Reference edition:
Rhetores Latini Minores, ex codicibus maximam partem primum adhibitis emendabat Carolus Halm, Lipsiae 1863, 561-563 (Bibliotheca Scriptorum Graecorum et Romanorum Teubneriana).
Emporius’ short treatise De ethopoeia condenses instructions related to the practice of shaping a person’s character and ethical profile (561, 2-3 – 562, 9 Halm). Pirovano considers the presence of the progymnasmata in an intermediary program between that of a grammaticus and a rhetor to be original to Emporius and typically Roman, in contrast to the practice of Greek schools, which always treated them as the prerogative of rhetoric teachers (Pirovano 2008: 199-202). The treatise has many terminological similarities with works of the Latin rhetorical tradition, e.g. those of Julius Victor and Julius Rufinianus. It gives special attention to the shaping of affects and emotions that are not innate to a person, but that can nevertheless define him in certain circumstances.
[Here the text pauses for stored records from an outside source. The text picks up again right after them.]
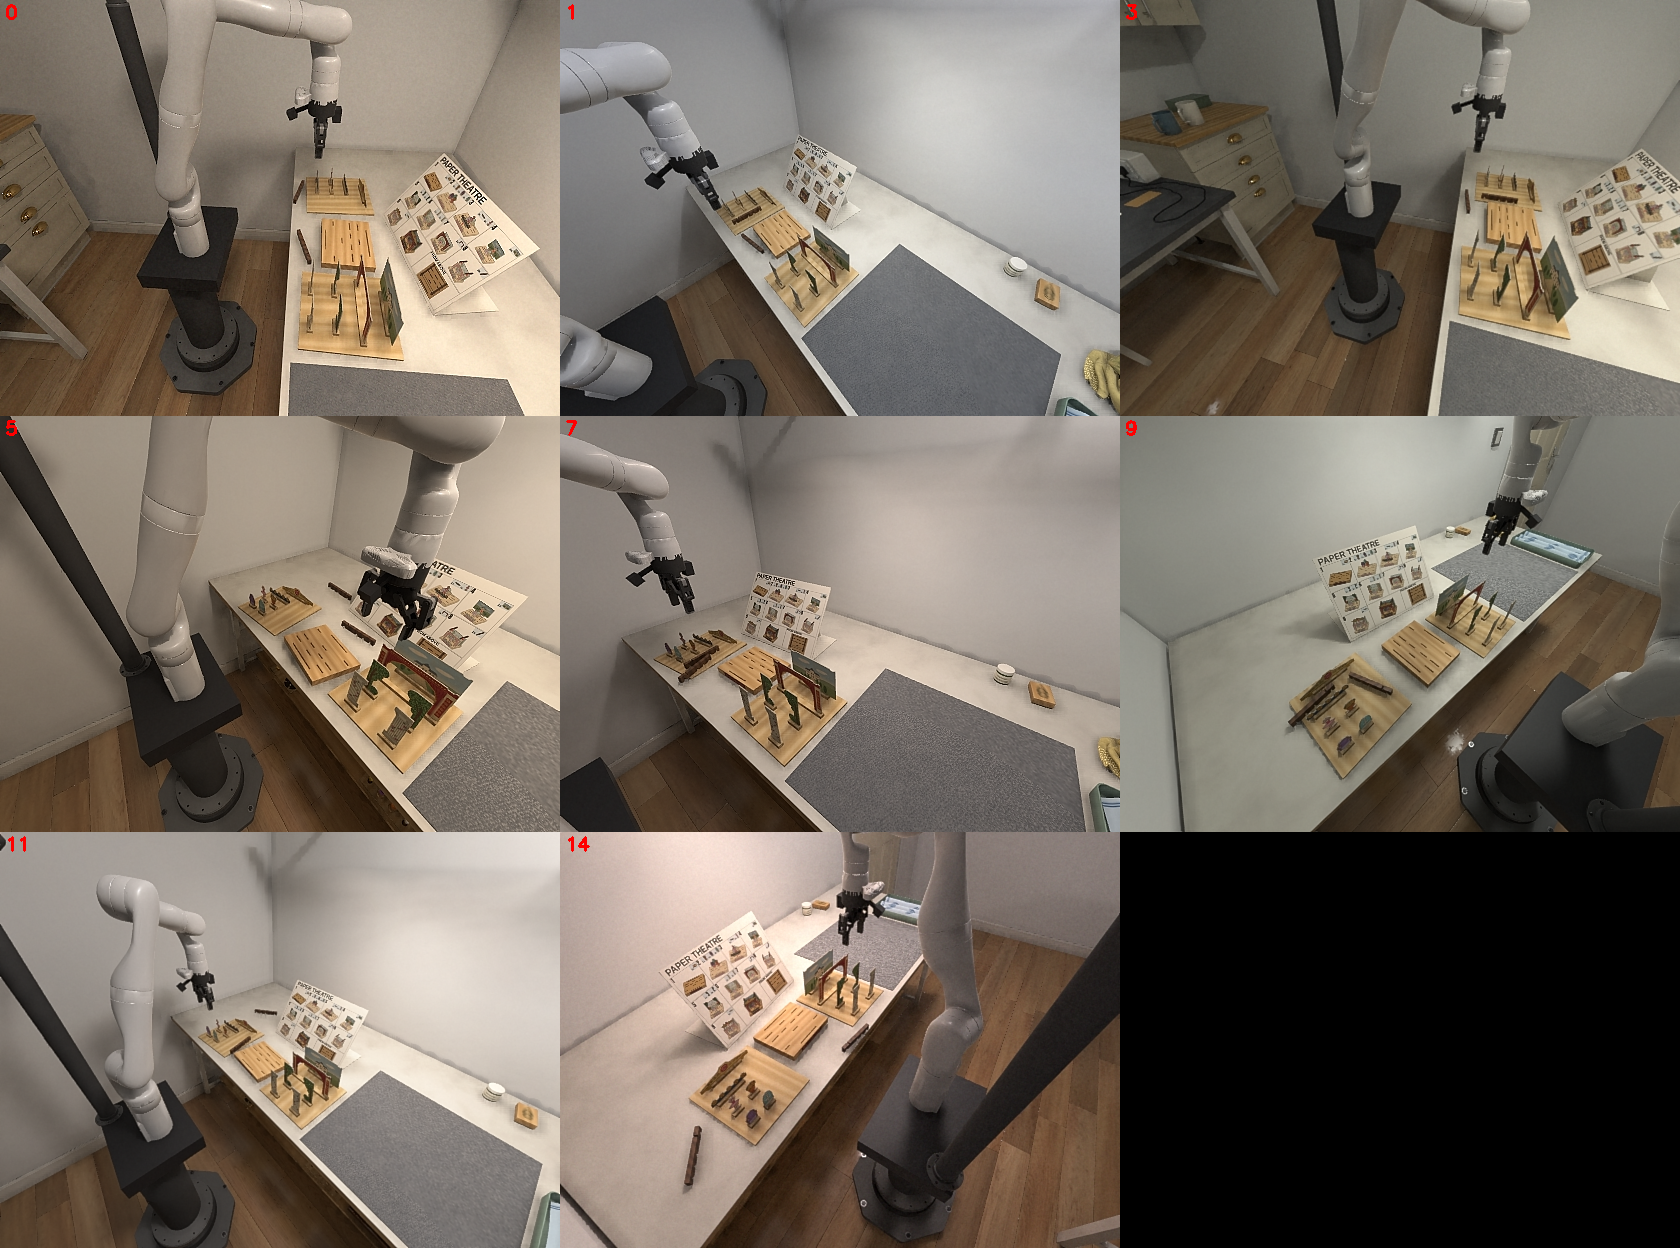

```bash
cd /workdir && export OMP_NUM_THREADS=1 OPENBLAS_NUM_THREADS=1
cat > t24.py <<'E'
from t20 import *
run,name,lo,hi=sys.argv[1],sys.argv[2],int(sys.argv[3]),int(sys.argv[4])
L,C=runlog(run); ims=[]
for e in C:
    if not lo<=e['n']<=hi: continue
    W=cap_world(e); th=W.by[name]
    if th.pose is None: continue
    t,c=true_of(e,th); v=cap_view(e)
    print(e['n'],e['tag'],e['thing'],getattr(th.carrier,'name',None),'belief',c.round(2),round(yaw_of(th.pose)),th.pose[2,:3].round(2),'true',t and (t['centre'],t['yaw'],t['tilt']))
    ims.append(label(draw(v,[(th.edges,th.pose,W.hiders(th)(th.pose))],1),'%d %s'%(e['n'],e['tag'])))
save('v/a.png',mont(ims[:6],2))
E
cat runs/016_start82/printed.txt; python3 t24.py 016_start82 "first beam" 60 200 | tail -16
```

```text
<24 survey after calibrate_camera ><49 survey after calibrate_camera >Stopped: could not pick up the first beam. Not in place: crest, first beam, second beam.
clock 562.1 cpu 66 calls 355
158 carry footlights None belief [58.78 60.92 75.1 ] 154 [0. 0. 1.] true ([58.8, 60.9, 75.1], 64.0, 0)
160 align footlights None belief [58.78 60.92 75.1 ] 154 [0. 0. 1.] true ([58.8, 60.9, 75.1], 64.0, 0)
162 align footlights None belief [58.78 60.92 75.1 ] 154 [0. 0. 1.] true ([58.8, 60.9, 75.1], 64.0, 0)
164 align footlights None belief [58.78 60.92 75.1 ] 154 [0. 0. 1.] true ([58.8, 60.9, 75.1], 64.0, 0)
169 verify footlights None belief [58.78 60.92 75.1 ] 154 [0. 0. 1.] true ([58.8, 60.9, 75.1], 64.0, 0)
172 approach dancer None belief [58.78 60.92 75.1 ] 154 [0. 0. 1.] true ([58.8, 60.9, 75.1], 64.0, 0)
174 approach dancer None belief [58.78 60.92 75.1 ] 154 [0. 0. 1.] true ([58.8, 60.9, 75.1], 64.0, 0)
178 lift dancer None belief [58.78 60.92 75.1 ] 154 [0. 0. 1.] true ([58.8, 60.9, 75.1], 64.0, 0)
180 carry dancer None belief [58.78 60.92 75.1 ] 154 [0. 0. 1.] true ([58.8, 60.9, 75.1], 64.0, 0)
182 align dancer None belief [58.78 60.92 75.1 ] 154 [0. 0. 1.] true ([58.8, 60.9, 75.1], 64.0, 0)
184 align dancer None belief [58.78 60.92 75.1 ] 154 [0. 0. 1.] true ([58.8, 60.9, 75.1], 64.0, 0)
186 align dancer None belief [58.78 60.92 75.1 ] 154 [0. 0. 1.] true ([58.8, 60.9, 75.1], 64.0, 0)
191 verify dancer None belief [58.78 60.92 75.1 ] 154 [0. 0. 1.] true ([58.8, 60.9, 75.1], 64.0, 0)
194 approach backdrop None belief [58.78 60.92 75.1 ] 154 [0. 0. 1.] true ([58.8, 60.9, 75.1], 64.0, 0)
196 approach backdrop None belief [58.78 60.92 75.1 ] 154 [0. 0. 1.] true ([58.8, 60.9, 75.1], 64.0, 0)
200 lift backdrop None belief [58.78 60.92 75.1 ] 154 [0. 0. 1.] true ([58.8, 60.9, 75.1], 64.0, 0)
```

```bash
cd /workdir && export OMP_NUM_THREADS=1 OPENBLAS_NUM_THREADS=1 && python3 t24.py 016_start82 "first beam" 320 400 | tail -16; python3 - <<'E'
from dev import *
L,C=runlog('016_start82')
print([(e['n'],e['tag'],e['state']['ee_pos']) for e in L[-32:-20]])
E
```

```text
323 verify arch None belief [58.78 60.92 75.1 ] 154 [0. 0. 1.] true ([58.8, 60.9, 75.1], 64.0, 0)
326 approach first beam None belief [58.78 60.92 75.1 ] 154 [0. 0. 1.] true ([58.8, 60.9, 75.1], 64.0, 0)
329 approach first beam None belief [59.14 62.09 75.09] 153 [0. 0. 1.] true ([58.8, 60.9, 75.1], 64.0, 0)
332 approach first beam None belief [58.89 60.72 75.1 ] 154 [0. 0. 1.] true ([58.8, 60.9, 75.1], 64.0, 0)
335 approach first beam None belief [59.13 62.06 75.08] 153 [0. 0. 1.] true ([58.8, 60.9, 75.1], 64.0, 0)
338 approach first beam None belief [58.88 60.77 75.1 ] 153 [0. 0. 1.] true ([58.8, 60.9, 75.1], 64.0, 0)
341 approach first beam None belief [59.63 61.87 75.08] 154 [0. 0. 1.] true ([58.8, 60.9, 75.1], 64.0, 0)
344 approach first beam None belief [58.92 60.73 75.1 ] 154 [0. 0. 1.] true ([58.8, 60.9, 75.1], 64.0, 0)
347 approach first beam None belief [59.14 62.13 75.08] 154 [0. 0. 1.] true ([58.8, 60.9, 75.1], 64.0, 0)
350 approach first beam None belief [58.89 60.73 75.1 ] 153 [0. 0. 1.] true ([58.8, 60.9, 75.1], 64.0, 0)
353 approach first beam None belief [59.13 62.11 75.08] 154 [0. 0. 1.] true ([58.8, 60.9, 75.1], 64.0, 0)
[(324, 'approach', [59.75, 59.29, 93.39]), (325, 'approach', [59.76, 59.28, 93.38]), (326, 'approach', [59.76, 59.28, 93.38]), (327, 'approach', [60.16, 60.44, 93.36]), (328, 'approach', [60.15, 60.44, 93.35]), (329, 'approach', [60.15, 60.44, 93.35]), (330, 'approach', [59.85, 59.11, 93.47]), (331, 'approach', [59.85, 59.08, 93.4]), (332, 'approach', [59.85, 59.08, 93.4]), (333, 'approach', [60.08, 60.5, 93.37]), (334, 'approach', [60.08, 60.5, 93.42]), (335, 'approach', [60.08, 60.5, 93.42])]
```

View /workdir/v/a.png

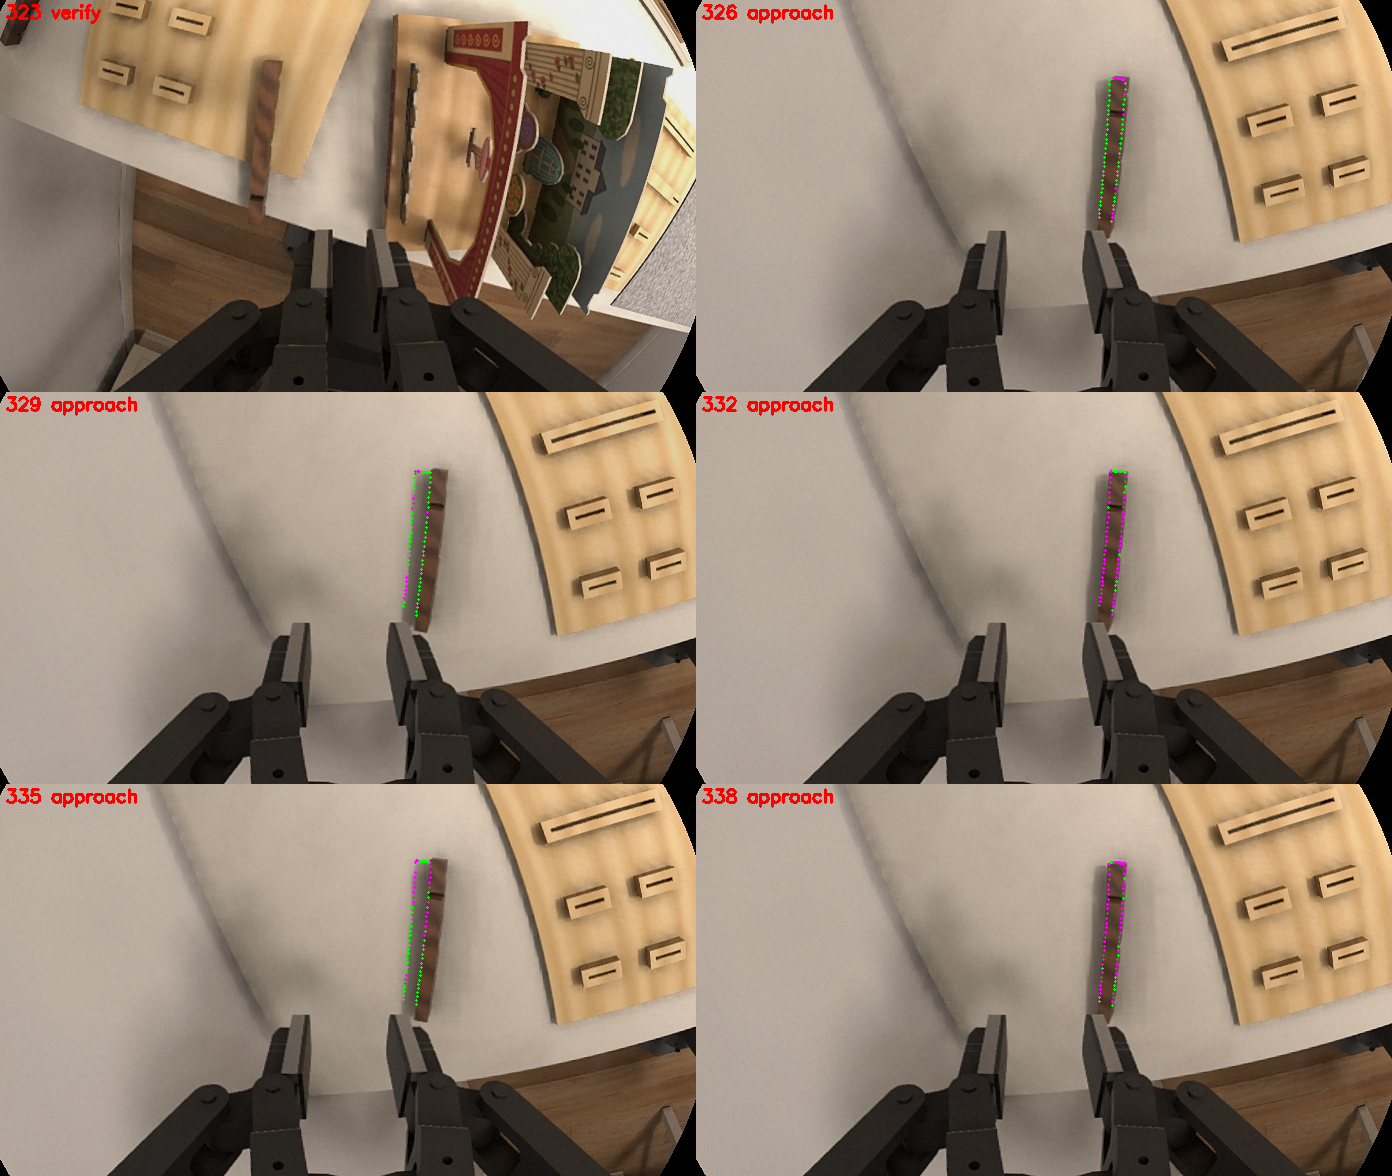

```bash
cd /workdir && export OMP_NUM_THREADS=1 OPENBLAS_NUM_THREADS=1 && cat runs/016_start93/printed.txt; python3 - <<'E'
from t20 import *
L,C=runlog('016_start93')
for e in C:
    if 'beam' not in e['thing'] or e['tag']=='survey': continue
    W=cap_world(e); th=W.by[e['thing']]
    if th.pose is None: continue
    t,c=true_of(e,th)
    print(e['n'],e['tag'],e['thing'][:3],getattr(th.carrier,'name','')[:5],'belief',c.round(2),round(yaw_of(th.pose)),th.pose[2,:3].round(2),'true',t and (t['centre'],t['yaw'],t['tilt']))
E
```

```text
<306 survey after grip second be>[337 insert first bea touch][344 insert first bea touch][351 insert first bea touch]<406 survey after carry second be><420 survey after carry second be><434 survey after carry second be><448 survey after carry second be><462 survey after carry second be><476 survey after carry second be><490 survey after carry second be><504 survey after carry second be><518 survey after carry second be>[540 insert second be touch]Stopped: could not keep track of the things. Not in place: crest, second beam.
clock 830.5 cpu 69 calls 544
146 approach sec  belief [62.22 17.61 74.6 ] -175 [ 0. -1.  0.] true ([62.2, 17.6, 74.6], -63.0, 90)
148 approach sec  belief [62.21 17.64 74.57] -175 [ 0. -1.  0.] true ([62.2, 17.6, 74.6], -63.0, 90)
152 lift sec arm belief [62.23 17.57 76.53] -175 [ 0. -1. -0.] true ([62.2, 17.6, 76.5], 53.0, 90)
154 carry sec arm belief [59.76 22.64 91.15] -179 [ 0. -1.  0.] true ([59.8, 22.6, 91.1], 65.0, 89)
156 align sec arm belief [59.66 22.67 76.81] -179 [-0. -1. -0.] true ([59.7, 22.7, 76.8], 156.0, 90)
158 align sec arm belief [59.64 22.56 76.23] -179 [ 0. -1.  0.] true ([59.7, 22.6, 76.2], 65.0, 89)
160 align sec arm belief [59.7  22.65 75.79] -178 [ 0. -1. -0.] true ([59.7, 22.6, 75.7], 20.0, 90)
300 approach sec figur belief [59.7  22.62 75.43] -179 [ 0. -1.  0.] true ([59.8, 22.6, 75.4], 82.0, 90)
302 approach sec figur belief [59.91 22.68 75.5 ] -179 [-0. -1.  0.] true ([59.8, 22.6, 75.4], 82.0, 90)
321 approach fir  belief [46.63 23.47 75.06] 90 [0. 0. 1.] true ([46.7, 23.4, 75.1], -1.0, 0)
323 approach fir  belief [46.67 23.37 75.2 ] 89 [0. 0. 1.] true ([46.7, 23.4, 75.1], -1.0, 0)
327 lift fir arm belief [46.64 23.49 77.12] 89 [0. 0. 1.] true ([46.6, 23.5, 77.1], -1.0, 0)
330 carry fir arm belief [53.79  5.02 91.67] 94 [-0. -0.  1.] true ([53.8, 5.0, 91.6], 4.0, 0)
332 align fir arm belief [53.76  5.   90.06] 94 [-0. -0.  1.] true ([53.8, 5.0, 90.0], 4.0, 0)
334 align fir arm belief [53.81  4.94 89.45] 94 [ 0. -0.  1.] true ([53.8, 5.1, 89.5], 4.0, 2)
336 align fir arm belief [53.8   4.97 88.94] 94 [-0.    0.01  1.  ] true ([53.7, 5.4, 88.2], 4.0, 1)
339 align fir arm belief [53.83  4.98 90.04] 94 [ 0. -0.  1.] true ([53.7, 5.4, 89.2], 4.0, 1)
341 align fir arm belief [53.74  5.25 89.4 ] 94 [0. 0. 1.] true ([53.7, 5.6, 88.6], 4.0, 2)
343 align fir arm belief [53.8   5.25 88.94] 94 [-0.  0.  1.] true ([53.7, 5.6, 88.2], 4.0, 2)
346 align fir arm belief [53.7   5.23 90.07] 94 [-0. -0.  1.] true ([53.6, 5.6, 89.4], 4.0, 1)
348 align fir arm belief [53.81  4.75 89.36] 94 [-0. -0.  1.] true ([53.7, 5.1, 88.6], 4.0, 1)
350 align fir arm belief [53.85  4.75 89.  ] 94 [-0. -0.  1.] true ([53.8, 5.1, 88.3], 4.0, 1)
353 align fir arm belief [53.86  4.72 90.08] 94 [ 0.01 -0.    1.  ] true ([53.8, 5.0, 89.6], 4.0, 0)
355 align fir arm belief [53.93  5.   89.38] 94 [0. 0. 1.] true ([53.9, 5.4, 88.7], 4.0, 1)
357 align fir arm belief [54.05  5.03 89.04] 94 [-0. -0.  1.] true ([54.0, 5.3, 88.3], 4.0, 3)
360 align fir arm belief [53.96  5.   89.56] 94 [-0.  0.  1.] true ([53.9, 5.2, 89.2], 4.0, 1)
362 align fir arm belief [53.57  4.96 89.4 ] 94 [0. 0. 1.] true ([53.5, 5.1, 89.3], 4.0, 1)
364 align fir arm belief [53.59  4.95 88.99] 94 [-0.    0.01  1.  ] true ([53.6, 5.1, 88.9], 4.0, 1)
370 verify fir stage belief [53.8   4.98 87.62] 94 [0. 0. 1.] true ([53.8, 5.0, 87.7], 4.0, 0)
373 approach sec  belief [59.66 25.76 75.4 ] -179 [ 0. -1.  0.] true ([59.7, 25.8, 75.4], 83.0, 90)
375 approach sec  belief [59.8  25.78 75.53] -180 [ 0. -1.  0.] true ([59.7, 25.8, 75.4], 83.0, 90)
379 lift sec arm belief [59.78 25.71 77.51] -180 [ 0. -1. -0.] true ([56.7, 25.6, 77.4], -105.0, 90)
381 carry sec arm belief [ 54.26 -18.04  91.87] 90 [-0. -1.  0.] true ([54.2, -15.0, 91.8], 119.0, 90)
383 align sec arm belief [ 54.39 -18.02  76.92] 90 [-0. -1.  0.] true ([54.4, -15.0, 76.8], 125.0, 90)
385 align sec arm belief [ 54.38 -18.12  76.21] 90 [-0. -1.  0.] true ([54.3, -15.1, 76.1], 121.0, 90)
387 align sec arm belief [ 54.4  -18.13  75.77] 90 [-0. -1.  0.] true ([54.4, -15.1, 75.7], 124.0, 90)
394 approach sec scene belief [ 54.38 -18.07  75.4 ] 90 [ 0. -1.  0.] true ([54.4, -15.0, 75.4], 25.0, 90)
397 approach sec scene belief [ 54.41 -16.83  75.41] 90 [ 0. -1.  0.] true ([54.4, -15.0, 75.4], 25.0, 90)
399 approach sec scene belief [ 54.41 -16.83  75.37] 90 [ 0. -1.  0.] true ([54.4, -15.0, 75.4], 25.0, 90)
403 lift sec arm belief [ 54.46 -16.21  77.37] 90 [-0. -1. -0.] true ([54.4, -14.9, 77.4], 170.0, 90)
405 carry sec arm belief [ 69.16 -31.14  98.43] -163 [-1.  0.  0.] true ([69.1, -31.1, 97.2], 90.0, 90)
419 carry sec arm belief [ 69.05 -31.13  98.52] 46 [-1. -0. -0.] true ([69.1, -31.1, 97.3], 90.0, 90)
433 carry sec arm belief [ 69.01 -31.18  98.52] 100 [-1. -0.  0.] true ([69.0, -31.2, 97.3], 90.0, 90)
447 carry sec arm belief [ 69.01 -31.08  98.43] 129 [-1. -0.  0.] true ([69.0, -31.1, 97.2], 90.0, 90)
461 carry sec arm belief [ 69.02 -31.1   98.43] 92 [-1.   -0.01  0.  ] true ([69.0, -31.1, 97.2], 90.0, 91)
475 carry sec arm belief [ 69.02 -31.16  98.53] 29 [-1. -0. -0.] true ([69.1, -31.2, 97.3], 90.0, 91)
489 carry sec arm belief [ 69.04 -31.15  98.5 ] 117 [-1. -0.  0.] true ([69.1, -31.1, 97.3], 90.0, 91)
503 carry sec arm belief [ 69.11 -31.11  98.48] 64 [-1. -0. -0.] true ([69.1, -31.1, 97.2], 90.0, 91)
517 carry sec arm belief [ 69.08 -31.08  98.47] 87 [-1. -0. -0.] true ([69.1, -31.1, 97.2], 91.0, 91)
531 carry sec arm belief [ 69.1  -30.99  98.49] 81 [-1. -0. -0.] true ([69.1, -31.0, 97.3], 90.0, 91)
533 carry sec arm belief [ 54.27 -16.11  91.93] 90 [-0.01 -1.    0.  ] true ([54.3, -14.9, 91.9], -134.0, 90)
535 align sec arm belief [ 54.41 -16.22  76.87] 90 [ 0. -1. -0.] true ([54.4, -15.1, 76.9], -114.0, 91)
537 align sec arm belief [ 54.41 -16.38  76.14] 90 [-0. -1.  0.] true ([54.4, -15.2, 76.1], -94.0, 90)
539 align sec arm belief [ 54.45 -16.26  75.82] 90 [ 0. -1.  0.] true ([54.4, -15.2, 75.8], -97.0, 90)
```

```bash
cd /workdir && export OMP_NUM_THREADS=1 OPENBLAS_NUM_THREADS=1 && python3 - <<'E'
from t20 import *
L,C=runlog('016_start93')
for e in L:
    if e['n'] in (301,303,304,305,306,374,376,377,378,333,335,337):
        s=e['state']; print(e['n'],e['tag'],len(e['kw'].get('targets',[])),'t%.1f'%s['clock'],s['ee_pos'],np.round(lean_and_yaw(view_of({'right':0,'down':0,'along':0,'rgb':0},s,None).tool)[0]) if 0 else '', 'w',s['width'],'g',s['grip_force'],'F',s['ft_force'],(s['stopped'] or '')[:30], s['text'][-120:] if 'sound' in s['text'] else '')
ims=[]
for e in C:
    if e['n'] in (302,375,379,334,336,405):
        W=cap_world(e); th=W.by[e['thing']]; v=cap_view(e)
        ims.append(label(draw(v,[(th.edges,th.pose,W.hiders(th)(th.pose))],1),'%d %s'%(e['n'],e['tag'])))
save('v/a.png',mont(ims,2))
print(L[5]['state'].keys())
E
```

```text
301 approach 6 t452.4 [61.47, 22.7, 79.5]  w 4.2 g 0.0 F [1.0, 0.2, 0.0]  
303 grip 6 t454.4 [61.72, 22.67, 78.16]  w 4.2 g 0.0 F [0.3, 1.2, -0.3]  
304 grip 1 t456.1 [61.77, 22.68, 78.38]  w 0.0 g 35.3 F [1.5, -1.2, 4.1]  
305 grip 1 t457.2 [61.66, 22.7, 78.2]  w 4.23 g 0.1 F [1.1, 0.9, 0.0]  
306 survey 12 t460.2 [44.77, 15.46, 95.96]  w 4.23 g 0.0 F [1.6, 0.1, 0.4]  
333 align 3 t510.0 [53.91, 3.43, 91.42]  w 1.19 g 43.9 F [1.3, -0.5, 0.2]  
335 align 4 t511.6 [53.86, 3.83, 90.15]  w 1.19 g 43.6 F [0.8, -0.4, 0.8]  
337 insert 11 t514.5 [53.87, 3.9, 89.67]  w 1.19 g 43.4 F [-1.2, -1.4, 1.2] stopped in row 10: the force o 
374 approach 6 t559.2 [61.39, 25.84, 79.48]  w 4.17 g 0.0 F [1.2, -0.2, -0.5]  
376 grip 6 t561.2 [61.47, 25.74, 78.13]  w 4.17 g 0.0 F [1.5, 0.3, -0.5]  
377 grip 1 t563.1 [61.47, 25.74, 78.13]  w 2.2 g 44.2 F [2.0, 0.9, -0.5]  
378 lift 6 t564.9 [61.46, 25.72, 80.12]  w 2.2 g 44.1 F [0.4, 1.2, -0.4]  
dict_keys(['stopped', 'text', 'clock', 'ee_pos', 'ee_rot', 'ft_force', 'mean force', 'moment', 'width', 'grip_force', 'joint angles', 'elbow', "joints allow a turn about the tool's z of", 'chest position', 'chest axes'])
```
The work discusses pathopoeia, i.e. the shaping of pathos (562, 10-25 Halm); pragmatics, i.e. description of the concrete elements related to the handling of a case (562, 26-9 Halm); and prosopopeia, i.e. the procedures for shaping a speaker’s persona using words appropriate to the dispute in which he finds himself operating (562, 30 Halm – 563, 21 Halm). The work ends very quickly by suggesting that the progymnasmata are a narratio and fabula, a fact that confirms the work is an excerptum. [A. Balbo; tr. C. L. Caterine].